The identified second-order transfer function was converted to state-space form by defining states x1 = y (pitch angle) and x2 = ˙y (pitch rate). The resulting matrices are:
A = [[0, 1], [−ωn2, −2ζωn]] B = [[0], [ωn2]] C = [1, 0] D = [0]
The controllability matrix Pc has determinant −ωn4 ≠ 0 and rank 2, confirming the system is fully controllable. The observability matrix Po = I2×2, so det(Po) = 1 and rank = 2, confirming full observability. Although the system satisfies the necessary conditions for state-feedback control, PID remains the more practical choice here: the plant is simple enough that the additional complexity of a full state observer is not justified.
Manual tuning outperformed model-based design for tracking a square-wave command.
The analytically calculated gains produced 0% overshoot but tracked the command too slowly (tp = 4.64 s vs. 1.18 s for the tuned controller). The second-order model was adequate for linear analysis but missed friction, actuator limits, and higher-order dynamics that empirical tuning naturally compensated for.
PID compensation transformed a nearly unstable plant into a robustly stable closed loop.

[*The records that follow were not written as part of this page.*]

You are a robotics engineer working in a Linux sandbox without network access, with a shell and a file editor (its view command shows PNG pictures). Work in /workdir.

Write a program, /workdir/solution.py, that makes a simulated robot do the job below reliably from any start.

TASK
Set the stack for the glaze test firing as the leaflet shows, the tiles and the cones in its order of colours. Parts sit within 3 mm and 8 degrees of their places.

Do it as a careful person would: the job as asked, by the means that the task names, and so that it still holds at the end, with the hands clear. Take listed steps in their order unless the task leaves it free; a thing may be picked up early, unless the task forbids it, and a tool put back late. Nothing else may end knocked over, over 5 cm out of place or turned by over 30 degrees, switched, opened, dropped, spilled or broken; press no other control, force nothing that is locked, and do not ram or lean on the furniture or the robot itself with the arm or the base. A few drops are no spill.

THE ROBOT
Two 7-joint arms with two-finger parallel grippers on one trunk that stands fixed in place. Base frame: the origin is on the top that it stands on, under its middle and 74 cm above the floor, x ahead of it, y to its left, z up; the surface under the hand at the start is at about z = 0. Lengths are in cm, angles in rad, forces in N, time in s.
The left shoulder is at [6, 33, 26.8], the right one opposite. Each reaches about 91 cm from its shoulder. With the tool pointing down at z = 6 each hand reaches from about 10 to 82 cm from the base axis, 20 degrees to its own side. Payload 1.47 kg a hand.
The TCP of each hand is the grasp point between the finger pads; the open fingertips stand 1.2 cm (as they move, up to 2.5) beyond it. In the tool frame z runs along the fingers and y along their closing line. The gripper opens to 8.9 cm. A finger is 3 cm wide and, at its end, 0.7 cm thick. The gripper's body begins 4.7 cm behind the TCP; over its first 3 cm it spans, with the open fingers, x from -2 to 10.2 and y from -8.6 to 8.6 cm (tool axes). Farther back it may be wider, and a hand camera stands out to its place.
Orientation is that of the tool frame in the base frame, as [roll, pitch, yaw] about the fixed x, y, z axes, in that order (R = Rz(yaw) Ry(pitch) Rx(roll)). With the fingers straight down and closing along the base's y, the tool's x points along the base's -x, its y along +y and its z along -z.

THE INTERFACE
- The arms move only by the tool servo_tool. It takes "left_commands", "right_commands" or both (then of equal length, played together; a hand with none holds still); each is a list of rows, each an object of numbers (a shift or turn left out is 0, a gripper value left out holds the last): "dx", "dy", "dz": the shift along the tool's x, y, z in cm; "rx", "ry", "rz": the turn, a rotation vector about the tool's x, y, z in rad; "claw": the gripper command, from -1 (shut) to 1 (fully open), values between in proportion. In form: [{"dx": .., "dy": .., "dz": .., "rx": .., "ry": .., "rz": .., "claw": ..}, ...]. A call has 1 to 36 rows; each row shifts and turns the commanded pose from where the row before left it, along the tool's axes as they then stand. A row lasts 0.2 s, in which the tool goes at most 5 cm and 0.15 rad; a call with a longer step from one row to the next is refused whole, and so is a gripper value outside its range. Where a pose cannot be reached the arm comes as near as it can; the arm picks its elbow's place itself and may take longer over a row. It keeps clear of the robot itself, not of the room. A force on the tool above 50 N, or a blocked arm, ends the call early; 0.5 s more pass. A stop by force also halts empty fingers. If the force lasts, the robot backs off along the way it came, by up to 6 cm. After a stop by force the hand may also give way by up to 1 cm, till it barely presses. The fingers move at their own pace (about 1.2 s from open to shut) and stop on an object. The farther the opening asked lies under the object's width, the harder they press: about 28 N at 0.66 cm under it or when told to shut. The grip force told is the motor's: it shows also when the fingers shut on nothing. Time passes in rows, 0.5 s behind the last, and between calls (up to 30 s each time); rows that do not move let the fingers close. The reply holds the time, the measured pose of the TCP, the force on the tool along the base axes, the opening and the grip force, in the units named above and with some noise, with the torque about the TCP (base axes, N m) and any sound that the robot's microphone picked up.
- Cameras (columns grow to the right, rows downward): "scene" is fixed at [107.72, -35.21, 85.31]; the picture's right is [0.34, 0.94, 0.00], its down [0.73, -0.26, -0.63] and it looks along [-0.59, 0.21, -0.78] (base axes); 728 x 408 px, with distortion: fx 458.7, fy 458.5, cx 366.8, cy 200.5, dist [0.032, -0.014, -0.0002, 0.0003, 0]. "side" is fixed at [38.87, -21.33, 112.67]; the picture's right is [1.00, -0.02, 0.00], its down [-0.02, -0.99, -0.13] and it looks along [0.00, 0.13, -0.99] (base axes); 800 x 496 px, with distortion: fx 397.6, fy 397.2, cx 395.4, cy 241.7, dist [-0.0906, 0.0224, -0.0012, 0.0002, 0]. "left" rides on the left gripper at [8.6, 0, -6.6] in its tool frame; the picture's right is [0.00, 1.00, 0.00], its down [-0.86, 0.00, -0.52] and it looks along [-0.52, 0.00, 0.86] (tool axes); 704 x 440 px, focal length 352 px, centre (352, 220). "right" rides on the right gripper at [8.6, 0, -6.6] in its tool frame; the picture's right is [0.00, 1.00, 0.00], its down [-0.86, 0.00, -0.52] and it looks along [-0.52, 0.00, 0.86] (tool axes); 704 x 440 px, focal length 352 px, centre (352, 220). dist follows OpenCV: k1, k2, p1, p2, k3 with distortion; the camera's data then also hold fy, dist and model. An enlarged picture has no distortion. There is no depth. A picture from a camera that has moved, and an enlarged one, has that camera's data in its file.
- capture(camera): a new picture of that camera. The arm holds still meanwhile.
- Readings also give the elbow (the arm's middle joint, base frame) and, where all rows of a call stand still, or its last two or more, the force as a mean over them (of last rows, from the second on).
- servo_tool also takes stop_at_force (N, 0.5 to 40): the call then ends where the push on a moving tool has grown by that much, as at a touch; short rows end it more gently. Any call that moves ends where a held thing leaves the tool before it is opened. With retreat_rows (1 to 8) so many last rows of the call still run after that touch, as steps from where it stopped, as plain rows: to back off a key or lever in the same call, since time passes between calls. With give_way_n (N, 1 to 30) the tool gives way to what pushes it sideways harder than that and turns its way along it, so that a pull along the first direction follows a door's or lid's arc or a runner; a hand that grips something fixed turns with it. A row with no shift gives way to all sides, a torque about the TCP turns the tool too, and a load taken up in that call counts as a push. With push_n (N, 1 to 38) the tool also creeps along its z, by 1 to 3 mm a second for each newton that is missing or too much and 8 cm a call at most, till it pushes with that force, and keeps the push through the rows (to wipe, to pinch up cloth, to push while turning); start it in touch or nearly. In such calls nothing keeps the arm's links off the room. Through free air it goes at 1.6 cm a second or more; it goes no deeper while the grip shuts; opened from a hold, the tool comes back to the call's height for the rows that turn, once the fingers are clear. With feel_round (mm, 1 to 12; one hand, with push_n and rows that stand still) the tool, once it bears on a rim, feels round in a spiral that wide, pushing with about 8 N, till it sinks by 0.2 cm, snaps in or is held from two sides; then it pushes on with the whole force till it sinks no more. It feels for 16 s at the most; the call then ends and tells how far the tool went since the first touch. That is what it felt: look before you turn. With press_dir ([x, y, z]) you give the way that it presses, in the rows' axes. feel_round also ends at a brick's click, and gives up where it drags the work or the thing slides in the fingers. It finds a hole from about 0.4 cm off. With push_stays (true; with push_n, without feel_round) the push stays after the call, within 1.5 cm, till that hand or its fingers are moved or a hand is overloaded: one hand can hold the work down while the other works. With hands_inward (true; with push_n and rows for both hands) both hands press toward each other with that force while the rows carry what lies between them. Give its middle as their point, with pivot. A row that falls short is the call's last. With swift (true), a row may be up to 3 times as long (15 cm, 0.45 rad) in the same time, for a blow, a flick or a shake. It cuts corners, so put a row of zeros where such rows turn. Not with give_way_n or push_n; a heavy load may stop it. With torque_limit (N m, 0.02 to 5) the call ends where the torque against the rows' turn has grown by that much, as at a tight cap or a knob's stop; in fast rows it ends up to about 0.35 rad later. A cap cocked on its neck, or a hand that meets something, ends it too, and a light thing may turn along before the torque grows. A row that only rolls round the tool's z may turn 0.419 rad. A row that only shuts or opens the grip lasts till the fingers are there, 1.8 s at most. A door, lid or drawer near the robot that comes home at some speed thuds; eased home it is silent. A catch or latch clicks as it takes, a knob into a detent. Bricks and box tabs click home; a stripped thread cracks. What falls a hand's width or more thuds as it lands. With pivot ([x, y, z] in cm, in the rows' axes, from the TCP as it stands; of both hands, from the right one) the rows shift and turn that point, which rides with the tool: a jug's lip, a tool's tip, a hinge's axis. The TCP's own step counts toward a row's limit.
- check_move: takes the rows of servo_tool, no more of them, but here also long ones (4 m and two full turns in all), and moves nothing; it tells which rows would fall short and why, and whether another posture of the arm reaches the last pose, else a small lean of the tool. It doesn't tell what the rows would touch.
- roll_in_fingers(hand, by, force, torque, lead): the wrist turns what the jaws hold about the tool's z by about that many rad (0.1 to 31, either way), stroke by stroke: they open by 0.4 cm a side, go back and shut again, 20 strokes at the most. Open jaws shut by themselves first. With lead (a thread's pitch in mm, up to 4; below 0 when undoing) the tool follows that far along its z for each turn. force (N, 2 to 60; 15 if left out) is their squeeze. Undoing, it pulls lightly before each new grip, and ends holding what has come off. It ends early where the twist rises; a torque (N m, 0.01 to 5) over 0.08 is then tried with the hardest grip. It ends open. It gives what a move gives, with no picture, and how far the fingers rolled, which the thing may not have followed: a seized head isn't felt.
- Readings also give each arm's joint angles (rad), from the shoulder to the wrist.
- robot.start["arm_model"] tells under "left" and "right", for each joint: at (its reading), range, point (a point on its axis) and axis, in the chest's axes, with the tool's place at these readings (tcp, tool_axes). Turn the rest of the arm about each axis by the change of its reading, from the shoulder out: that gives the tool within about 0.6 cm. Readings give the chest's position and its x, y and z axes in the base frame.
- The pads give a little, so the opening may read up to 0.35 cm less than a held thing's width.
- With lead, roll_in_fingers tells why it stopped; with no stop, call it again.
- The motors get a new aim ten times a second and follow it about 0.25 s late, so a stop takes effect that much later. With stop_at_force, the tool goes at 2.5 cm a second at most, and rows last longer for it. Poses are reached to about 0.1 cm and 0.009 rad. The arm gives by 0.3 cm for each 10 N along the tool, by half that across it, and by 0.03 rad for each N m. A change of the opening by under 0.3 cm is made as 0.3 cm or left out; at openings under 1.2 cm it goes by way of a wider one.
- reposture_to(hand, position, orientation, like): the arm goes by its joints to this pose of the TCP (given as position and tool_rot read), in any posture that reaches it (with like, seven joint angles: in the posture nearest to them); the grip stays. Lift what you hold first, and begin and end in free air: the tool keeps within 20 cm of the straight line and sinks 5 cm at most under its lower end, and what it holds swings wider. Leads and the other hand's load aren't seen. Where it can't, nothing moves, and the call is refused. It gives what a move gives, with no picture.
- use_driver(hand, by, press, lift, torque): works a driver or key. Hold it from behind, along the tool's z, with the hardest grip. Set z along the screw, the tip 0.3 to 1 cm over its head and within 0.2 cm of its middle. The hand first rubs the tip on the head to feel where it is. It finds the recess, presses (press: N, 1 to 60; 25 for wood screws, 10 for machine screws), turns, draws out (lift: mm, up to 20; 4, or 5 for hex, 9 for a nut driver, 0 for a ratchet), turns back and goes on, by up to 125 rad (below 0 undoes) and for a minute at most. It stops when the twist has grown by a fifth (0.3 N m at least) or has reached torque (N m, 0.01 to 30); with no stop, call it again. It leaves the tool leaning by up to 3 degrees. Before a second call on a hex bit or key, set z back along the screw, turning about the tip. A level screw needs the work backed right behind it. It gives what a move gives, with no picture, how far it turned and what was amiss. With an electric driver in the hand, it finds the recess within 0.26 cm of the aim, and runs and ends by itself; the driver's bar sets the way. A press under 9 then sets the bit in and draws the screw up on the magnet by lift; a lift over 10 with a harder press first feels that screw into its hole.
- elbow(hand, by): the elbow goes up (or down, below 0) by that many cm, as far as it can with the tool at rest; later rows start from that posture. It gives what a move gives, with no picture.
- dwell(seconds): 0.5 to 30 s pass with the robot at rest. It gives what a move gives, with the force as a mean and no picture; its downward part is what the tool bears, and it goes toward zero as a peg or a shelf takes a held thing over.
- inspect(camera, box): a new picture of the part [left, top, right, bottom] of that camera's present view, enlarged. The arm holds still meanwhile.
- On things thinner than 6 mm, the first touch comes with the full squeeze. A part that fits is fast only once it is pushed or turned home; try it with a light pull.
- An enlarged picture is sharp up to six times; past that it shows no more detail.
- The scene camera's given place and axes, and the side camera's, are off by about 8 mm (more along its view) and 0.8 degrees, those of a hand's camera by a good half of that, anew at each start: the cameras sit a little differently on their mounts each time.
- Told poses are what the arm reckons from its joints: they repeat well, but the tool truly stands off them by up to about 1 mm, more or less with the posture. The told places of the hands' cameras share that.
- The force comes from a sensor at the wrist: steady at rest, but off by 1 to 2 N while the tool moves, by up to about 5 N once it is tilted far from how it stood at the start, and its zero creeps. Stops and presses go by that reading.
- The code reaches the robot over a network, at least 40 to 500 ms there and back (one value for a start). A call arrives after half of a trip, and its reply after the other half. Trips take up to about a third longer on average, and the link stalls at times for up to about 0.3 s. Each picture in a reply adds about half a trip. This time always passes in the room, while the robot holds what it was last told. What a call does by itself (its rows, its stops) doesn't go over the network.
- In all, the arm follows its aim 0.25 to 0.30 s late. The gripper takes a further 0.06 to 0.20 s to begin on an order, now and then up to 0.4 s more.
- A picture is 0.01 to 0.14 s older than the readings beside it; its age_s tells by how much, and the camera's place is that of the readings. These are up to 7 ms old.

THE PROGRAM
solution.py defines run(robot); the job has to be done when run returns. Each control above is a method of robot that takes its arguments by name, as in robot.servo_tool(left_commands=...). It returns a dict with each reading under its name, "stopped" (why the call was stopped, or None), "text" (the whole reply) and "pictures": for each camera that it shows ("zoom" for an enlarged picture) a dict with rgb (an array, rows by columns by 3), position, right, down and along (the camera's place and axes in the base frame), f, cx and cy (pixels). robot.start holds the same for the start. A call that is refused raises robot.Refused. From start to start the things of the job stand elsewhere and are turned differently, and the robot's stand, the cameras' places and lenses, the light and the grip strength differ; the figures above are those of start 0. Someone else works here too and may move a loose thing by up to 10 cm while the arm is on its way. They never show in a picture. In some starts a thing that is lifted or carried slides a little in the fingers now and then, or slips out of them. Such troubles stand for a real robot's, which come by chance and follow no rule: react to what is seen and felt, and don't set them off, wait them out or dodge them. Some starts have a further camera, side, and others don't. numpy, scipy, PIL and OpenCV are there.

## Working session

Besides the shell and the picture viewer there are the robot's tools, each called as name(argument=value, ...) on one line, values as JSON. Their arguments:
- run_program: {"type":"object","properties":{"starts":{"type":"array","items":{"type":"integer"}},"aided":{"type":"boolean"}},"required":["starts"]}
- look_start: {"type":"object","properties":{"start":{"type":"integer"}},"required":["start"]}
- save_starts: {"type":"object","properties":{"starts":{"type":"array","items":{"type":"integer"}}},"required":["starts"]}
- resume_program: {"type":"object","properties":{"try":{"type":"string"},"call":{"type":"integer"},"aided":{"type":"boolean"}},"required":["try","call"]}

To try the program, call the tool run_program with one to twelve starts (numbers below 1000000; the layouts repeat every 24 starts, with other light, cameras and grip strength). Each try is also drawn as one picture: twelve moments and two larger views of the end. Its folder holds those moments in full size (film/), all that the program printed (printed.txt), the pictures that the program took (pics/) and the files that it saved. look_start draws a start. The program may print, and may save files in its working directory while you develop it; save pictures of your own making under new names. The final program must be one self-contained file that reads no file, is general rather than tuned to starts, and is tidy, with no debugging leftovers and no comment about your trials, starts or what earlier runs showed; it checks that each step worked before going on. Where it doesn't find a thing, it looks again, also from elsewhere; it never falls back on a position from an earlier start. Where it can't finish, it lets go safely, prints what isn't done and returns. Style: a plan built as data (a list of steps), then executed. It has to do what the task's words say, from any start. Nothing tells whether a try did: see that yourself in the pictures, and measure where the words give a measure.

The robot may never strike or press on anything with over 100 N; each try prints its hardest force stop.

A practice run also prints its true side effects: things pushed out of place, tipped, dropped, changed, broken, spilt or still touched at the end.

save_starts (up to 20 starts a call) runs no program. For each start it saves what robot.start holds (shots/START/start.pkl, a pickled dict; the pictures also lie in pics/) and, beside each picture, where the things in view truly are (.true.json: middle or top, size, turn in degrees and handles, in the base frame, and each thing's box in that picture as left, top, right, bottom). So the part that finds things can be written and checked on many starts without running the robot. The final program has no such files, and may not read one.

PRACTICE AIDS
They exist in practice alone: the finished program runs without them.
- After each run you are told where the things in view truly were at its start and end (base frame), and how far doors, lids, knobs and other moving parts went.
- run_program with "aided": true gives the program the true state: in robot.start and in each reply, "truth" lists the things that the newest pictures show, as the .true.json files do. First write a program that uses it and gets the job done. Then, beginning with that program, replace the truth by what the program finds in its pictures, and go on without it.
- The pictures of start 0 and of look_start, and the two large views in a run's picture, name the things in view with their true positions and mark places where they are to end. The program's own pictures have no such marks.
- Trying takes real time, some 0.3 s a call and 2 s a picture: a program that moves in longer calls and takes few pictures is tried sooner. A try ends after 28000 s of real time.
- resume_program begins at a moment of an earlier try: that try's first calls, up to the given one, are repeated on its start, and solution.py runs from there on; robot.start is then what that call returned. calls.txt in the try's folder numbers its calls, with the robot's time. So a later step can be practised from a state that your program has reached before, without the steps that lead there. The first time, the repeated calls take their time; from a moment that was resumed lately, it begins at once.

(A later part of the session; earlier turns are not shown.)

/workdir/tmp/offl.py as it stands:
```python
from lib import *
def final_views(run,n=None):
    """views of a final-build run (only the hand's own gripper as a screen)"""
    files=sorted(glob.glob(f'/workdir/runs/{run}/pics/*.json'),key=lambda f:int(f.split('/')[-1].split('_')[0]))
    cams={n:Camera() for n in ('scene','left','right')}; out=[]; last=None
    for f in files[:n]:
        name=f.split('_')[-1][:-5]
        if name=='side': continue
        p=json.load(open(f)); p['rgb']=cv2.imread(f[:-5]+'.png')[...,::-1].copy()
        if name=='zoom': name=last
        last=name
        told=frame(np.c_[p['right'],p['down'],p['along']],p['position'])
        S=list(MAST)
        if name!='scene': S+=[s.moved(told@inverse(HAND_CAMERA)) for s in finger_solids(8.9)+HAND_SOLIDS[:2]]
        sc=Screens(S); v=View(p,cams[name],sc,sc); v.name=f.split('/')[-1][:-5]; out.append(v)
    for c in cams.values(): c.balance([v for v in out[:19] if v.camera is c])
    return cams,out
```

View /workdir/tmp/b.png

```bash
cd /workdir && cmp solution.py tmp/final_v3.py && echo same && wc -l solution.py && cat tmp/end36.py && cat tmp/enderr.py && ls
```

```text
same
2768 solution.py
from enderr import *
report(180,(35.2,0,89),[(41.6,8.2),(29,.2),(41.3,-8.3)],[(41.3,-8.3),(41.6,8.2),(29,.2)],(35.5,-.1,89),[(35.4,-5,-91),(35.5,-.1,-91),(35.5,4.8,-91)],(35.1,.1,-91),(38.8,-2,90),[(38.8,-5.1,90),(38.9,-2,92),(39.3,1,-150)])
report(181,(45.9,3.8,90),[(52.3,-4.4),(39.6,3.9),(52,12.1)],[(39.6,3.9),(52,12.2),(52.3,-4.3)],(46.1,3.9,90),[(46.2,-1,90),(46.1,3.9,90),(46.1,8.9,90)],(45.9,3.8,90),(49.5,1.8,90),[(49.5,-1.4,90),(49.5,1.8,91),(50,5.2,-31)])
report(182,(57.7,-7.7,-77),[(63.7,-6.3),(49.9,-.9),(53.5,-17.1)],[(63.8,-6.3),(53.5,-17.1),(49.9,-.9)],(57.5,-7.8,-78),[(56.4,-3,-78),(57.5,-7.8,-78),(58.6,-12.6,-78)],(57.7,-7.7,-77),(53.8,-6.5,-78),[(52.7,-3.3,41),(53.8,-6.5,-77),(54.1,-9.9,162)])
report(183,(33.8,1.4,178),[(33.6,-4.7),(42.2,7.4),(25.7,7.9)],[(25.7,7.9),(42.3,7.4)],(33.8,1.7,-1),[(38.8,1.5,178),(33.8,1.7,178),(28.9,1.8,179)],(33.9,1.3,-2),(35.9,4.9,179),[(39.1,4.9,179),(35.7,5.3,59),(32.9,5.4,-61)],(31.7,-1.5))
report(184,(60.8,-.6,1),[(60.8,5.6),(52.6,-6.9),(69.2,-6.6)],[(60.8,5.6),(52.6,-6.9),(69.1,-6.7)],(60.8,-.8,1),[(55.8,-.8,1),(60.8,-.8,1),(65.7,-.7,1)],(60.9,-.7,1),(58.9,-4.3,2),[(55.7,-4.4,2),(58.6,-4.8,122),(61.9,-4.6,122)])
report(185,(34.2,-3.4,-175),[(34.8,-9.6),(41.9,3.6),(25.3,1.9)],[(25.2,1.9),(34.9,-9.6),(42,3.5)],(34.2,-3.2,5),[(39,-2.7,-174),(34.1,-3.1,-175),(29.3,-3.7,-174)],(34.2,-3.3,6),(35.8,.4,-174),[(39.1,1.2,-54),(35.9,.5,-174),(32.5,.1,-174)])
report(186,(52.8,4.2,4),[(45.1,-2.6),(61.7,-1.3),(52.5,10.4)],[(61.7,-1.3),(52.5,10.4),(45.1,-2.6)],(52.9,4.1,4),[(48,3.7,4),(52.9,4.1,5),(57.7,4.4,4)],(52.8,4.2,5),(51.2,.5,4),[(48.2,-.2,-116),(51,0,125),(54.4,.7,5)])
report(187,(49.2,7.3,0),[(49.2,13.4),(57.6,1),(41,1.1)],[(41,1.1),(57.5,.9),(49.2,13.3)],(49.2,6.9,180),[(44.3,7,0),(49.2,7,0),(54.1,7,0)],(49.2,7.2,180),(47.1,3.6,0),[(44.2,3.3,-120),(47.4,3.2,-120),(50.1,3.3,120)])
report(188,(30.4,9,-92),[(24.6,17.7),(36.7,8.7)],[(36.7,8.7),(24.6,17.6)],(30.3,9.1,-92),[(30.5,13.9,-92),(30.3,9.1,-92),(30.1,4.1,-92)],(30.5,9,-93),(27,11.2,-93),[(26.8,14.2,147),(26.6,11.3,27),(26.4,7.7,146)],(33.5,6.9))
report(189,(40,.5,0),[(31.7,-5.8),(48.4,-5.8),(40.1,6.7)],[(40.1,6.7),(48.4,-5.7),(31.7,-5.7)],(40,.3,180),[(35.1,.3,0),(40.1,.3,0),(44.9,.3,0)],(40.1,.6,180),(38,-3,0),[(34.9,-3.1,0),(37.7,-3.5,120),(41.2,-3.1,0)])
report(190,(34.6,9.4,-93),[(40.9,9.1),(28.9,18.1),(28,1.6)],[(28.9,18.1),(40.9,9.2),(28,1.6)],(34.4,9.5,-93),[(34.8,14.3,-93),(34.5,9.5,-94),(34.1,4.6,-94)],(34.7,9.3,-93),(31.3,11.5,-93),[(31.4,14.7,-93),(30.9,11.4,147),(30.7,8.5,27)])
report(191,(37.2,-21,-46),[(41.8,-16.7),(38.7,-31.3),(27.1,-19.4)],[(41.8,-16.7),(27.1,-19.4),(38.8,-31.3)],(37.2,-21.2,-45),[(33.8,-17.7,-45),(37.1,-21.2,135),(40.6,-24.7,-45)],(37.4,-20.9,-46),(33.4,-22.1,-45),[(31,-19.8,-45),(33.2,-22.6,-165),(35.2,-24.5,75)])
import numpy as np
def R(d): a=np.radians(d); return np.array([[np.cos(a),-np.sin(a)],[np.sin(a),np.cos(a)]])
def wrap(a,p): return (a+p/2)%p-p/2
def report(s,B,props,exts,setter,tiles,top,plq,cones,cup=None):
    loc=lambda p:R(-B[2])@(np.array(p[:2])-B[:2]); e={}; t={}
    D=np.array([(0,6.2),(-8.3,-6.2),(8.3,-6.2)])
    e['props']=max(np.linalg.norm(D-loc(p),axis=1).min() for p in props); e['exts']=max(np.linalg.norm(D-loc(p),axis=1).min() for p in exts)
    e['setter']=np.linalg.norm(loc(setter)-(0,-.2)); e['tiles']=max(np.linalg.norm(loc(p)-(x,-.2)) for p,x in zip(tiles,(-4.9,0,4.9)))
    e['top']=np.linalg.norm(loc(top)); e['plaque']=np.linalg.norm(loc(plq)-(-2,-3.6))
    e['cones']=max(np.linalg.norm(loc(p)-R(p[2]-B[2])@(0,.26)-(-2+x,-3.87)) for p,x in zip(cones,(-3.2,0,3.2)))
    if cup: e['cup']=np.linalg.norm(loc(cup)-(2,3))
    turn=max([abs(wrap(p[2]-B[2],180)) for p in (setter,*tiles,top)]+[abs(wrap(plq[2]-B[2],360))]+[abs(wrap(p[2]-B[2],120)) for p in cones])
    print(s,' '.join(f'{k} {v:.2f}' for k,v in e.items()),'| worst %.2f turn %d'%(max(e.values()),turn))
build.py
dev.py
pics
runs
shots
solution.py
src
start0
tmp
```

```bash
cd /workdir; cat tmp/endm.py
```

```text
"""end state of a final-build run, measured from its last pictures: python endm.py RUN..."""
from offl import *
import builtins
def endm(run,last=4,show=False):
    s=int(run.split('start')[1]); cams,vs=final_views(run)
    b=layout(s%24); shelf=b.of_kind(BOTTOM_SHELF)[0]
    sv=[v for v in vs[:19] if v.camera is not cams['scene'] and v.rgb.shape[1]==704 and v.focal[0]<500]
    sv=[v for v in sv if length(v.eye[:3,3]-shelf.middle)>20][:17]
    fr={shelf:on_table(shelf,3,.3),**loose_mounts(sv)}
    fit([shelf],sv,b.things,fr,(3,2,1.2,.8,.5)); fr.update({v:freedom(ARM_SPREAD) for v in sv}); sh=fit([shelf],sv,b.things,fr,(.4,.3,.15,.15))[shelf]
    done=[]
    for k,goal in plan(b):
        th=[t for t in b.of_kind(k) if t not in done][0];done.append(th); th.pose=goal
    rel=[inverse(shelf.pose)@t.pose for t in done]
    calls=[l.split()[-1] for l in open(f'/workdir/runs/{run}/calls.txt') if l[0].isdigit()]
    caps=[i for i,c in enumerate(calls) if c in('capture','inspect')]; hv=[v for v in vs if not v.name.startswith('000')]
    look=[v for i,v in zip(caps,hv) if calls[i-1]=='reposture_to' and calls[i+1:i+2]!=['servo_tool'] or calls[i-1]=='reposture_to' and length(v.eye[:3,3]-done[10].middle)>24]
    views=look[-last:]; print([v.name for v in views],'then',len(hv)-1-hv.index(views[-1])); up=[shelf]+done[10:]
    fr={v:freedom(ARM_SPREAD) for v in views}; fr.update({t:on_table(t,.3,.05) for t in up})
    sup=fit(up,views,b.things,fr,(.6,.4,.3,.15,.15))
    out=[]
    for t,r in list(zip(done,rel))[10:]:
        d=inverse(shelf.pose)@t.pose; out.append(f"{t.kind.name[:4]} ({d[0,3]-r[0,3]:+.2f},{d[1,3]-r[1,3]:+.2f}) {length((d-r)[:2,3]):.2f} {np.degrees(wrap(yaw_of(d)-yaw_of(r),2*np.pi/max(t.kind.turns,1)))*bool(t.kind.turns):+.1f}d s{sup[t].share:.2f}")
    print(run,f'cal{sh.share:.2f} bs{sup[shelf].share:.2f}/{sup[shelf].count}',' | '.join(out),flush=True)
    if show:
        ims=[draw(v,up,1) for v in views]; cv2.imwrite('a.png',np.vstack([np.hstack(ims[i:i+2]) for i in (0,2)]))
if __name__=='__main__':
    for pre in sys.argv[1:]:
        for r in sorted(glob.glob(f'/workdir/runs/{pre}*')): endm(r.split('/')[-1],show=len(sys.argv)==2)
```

The open-loop Quanser Aero pitch axis had a phase margin of only 3.68° — one small perturbation from instability. Adding the PID controller raised the phase margin to 87.5°, transforming a poorly damped (ζ = 0.0452) system into one with reliable, repeatable square-wave tracking.
Each gain has a distinct, quantifiable trade-off between speed and stability.
Increasing kp alone pushed overshoot past 60%; increasing kd alone pushed peak time past 2.6 s; increasing ki alone caused oscillations at the square-wave transitions. The final tuned combination (kp = 8, kd = 3.1, ki = 5) balanced all three effects to satisfy both speed and damping requirements simultaneously.
A second-order step-response model can capture dominant dynamics with <4% error.
The identified transfer function G(s) = 1.27332 / (s2 + 0.10047s + 3.62403) reproduced the hardware step response with 0.14% peak-time error and 3.48% overshoot error. This validates the second-order approximation method as a fast, practical tool for controller pre-design, even when the real plant contains unmodeled nonlinearities.